Как бы там ни было, ободренная его многословием, я сообщила господину Атоса, что пусть он делает со мной все, что ему угодно, но я запру дверь и за порог его не пущу. И, верная своему слову, я заперла дверь на засов, повернула ключ в замке, вынула его и спрятала у себя в корсаже.
-Что с вами? — спросил пленник удивленно. А это был первый раз, когда я видела господина Атоса удивленным, надо сказать, так что сама нешуточно удивилась.
— Это вы себе что-то придумали, — ответила я. — Вы ранены и должны выздоравливать.
— Я совершенно здоров, — заявил господин Атос и схватился за перила.
— Ну и вот, — сказала я веско.
— Стыд вы, что ли потеряли, любезная? , — спросил он с таким видом, словно я заставляла его самолично прибираться в доме и вытирать пыль. — Не следует беспокоиться, любезная мадам Лажар. В этом месяце я заплатил вам всего лишь за одну неделю проживания, поскольку на большее мне не хватило. Но, клянусь честью, я собирался исправить эту прискорбную оплошность сегодня же, ведь сегодня второй понедельник месяца. И все же не успел, поскольку меня чуть не убили. За это прошу вашего прощения. Я собираюсь возвратить вам долг в самом скором времени, но, ежели мое присутствие тяготит вас, почту за честь, расплатившись с вами за весь апрель, найти себе новое жилье. И хоть мне бы и не хотелось так поступать, ведь, как вы правильно заметили, я испытываю слабость к постоянству, если буду вынужден, я именно так и поступлю.
Вот так он всегда говорил, когда раскрывал рот, что случалось крайне редко, но все же бывало, бывало. Так вот, когда он решал заговорить, слова его звучали так, будто он находился в тронной зале. В прихожей на улице Феру слова его звучали смешно, как у комедиантов на сцене Бургундского отеля. Может быть, именно поэтому господин Атос чаще предпочитал отмалчиваться: чтобы не выглядеть комедиантом. Но я все же не могла удержаться от улыбки.
— Я вызываю у вас усмешку? — спросил господин Атос, становясь белее своего собственного безупречно отглаженного воротника.

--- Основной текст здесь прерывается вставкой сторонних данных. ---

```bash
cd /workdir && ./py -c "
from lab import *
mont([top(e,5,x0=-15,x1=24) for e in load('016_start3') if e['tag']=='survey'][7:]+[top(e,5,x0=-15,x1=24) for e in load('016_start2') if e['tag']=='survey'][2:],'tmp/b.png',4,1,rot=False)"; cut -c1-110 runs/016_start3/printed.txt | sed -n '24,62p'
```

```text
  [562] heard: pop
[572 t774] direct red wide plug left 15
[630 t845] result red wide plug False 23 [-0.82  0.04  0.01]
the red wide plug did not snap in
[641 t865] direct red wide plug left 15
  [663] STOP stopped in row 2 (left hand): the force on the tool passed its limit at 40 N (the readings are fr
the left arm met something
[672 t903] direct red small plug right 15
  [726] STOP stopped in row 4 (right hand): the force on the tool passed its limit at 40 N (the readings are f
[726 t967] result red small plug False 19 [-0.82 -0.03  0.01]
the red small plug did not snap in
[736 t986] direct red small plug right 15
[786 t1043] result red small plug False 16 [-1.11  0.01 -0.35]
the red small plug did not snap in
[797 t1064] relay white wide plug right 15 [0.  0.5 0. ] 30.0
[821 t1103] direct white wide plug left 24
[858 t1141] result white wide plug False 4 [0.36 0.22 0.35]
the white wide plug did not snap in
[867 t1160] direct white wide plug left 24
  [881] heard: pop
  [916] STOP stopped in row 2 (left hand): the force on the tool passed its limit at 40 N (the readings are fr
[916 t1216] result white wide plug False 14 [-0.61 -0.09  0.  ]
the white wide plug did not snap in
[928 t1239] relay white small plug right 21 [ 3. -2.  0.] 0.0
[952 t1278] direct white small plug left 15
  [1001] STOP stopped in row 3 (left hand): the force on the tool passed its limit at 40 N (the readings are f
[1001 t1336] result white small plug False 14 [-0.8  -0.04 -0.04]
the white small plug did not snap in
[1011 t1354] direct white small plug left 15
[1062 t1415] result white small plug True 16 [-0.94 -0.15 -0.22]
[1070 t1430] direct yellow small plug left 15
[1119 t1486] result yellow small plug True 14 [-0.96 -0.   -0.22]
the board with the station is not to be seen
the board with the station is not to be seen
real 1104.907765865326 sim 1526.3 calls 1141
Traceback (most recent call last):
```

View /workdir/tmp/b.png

— Не вы сами, а ваше поведение, — сказала я, совсем обнаглев, но помня о том, что обещала лекарю. — Вы потеряли полведра крови и при этом собрались куда-то идти. Да вы не дойдете до улицы Вожирар. Уж простите, но это потешно.
— Отдайте ключ, любезнейшая, — спокойно проговорил мой постоялец.
— Ни за что не отдам.
— Что вы себе позволяете, мадам Лажар? — по фамилии он меня очень редко называл, а особенно с таким презрением. Я даже обрадовалась, что несколько возмутила его спокойствие.
— В моем доме я хозяйка и заявляю вам, что вы никуда не выйдете.